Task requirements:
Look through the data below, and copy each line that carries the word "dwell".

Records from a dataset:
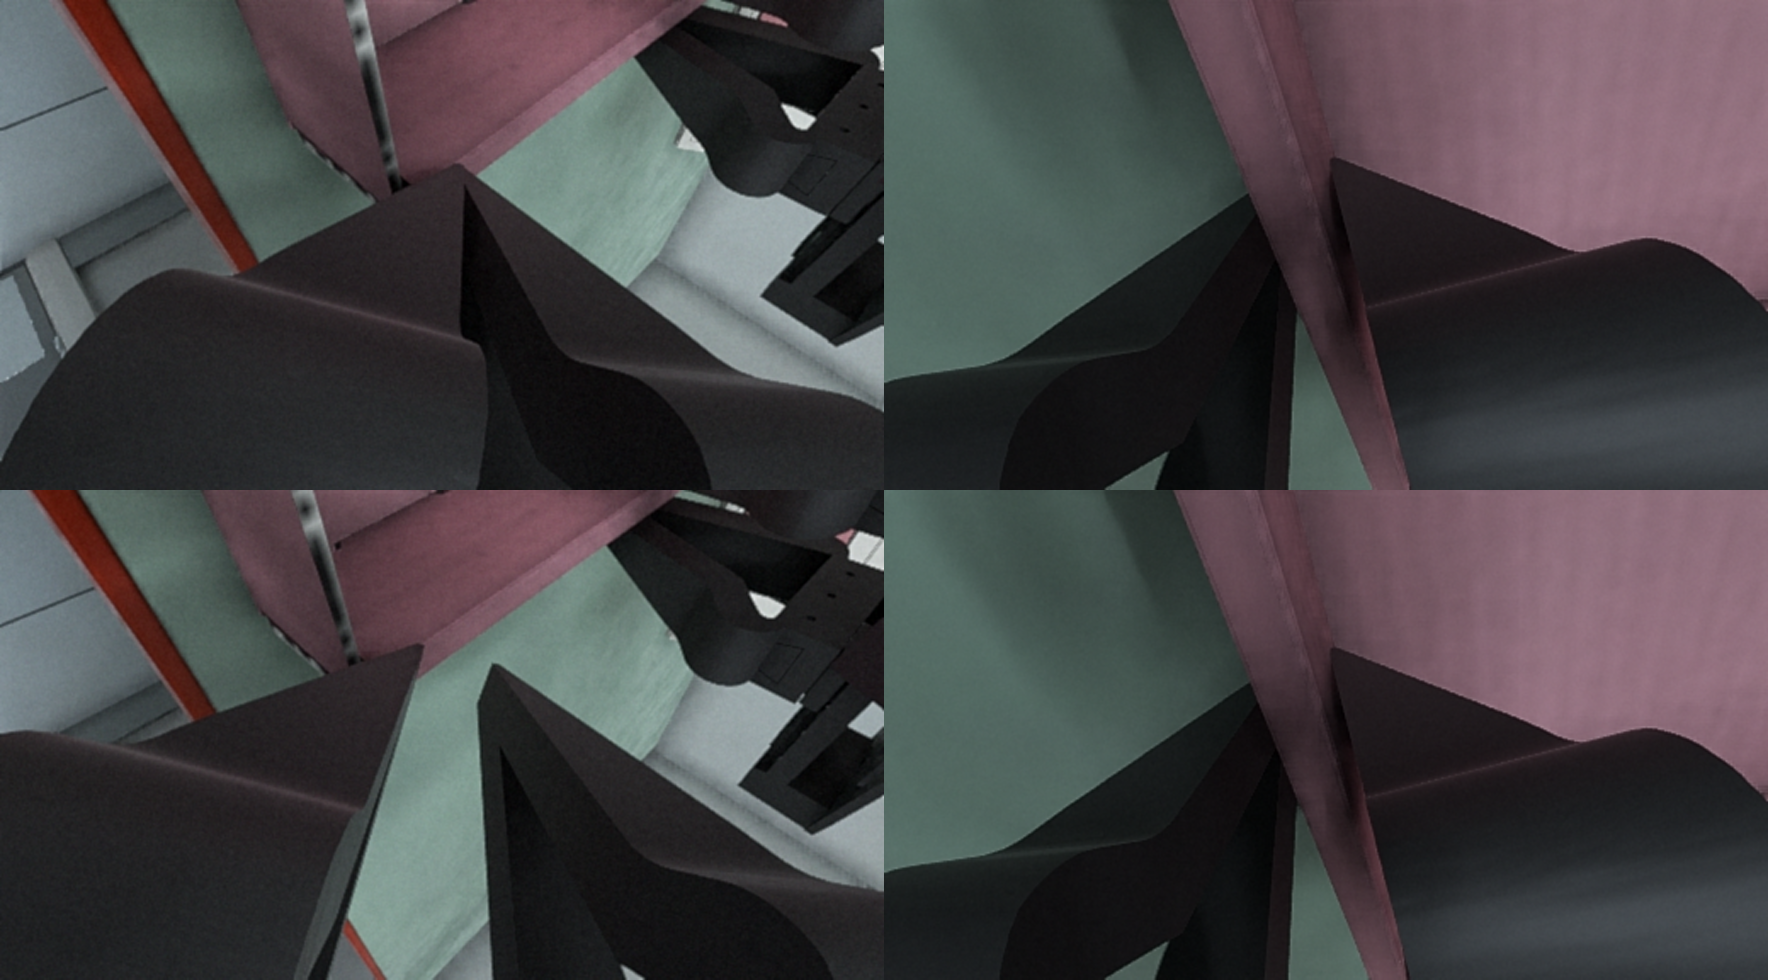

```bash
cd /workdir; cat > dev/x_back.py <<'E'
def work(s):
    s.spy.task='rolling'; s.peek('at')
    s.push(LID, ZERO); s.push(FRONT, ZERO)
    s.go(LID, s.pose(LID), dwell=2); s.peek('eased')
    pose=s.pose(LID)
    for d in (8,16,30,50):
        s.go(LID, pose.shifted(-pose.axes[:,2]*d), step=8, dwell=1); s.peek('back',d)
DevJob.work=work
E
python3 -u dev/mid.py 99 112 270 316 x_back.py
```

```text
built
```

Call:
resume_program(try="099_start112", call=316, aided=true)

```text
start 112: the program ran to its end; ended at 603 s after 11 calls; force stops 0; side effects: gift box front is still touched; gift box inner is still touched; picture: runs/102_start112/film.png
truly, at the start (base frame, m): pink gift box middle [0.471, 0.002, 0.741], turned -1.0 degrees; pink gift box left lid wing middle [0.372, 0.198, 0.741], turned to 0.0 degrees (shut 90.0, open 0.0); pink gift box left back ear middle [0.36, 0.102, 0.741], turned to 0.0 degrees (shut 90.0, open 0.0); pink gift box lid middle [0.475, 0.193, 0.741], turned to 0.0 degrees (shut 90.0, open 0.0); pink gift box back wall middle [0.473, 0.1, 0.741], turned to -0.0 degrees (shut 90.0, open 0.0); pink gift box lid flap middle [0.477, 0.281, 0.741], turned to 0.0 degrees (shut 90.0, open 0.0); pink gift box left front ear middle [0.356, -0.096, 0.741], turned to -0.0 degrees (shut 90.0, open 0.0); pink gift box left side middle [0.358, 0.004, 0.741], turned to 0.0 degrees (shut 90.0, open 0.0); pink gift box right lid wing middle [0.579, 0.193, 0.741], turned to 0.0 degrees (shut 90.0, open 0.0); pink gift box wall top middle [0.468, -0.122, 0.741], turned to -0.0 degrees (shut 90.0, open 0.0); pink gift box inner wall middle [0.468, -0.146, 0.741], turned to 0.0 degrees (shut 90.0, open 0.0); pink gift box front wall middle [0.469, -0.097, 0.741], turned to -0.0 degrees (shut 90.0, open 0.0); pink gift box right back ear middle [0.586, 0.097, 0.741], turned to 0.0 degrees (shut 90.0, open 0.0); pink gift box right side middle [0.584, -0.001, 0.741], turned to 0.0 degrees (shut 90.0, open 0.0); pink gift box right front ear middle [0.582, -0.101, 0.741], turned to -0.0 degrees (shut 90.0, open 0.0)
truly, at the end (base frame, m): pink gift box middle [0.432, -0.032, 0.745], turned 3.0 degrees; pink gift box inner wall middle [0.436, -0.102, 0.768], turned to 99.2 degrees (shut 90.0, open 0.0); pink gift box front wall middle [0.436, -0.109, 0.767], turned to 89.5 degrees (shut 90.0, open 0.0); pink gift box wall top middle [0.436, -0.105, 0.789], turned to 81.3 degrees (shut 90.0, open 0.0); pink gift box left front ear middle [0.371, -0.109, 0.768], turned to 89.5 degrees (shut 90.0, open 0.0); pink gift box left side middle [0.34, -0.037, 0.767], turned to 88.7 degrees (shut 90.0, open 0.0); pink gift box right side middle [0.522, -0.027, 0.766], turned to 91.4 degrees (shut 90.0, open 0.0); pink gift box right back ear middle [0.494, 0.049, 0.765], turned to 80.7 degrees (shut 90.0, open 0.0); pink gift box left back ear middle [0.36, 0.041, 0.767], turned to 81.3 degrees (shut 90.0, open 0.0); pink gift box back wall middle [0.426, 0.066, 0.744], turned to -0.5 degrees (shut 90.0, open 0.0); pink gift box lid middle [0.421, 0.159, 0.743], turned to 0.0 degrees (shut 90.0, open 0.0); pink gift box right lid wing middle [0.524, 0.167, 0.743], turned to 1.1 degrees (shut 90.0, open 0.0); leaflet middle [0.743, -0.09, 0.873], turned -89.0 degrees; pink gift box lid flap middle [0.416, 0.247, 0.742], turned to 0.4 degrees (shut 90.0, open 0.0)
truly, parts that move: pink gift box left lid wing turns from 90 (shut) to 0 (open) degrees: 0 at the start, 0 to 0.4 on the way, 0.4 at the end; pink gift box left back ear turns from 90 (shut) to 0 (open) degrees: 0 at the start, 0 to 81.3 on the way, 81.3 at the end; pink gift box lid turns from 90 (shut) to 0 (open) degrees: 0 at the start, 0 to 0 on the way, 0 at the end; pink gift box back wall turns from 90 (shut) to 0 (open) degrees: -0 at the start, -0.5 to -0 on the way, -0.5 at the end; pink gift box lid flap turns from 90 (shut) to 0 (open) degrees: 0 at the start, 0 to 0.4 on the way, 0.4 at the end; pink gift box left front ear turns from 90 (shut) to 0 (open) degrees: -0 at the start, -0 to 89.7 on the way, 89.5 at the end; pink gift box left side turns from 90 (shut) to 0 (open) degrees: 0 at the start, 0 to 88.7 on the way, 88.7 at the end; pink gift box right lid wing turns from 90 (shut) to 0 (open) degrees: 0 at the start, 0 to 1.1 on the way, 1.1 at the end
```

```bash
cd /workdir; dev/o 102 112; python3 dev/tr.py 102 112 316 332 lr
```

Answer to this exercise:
    s.go(LID, s.pose(LID), dwell=2); s.peek('eased')
        s.go(LID, pose.shifted(-pose.axes[:,2]*d), step=8, dwell=1); s.peek('back',d)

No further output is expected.